Pour quelqu’un comme moi qui est très, très attachée à son club, il y a beaucoup de repères que je n’ai pas ici, dit Thiney. J’ai du mal à comprendre. Moi, un de mes moteurs, une de mes motivations, c’est ça. Du coup, je pose beaucoup de questions aux filles : est-ce que tu te sens vraiment intégrée dans ce club? J’ai ce souci-là, un peu communautaire, et je me rends compte qu’il y a une volonté de performance collective, mais je le vois comme suit : si l’équipe joue bien, les individualités vont s’exprimer. Ici, j’ai l’impression que c’est : si les individualités s’expriment, l’équipe s’exprimera. C’est une toute petite nuance qui change tout.

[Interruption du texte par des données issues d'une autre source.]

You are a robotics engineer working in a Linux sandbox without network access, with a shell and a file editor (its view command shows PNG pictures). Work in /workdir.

L’identité collective est au cœur de ce séjour aux États-Unis. Le Gotham FC, c’est l’ancien Sky Blue FC dont la marque a été remise à neuf au début d’avril.

Elles se bousculent pour tenter de gagner le ballon.

Gaëtane Thiney (à gauche) et Carli Lloyd se sont croisées à quelques reprises sur la scène internationale avant d'être coéquipières au Gotham FC.

Photo : Getty Images / AFP/CHRISTOF STACHE

C’est un processus qui n’a plus de secrets pour Thiney puisqu’elle l’a vécu en 2017 lorsque le FCF Juvisy, pour lequel elle avait déjà inscrit 115 buts en D1, est devenu la section féminine du Paris FC. Changer les couleurs, le nom, le maillot, elle connaît, et ça lui a souri, puisqu’elle a encore touché la cible 24 fois en championnat depuis. Comme à Paris, elle voit un réel potentiel à New York et au New Jersey même si, dans cette refonte de l’image somme toute réussie, son club américain a traversé certaines épreuves.

Le 3 août, l’ex-défenseuse internationale américaine Yael Averbuch West a remplacé la directrice générale Alyse LaHue, congédiée pour des motifs liés à la politique anti-harcèlement de la NWSL. Trois semaines plus tard, la nouvelle DG a dû embaucher un entraîneur puisque Freya Coombe pilotera l’équipe d’expansion de Los Angeles en 2022.

Sur le terrain, Gotham surfe sur son bon début de saison pour demeurer dans la course aux éliminatoires. Après n’avoir subi qu’une défaite en 11 matchs, le club n’a plus gagné depuis le 25 juillet. Thiney et ses coéquipières ont perdu quatre de leurs six dernières rencontres. Une victoire samedi contre la Caroline du Nord leur ferait le plus grand bien.

Malgré tout, je me dis que c’est une expérience enrichissante, quel que soit le contexte, ajoute Thiney. J’ai vécu une entraîneuse qui s’en va, j’ai pu voir deux différents entraîneurs. Parfois, je me disais que le foot, c’était ça, alors que c’était la version d’un entraîneur. Là, j’ai la version d’un autre. Je le prends très positivement. Ce club est un peu à l’image du Paris FC, un club qui est nouveau, comme nous il y a quelques années, qui se construit une identité et une philosophie avec de nouvelles personnes qui vont décider.

Je pense que c’est un club qui a de l’avenir. Il y a un vrai potentiel à New York.

Une citation de :Gaëtane Thiney, joueuse du Gotham FC

Les rapprochements entre le Paris FC et le Gotham FC se multiplient. Depuis les premiers contacts avec Carli Lloyd, l’équipe parisienne a accueilli en prêt des joueuses comme la Québécoise Évelyne Viens, qui y a fait un tabac avec un rythme de près d’un but par match. Encore cette semaine, Gotham a prêté la milieu de terrain américaine Delanie Sheehan au Paris FC jusqu’à la fin de 2021.

La collaboration semble s’inscrire dans le long terme, et c’est tout ce que souhaite Gaëtane Thiney, dont le travail ne s’arrête même pas aux relations entre les deux clubs. En plus de ses responsabilités de joueuse et, visiblement, d’ambassadrice, elle occupe un poste de conseillère technique à la Fédération française de football. Elle profite de son passage en Amérique pour analyser l’écosystème américain du soccer et tout l’environnement autour du développement et du foot professionnel, garçons et filles.

C’est à se demander quand elle arrive à dormir. Et ce ne sera pas ce dimanche. Elle doit se lever à 6 h 30 pour regarder ses sœurs du Paris FC affronter le tout-puissant PSG.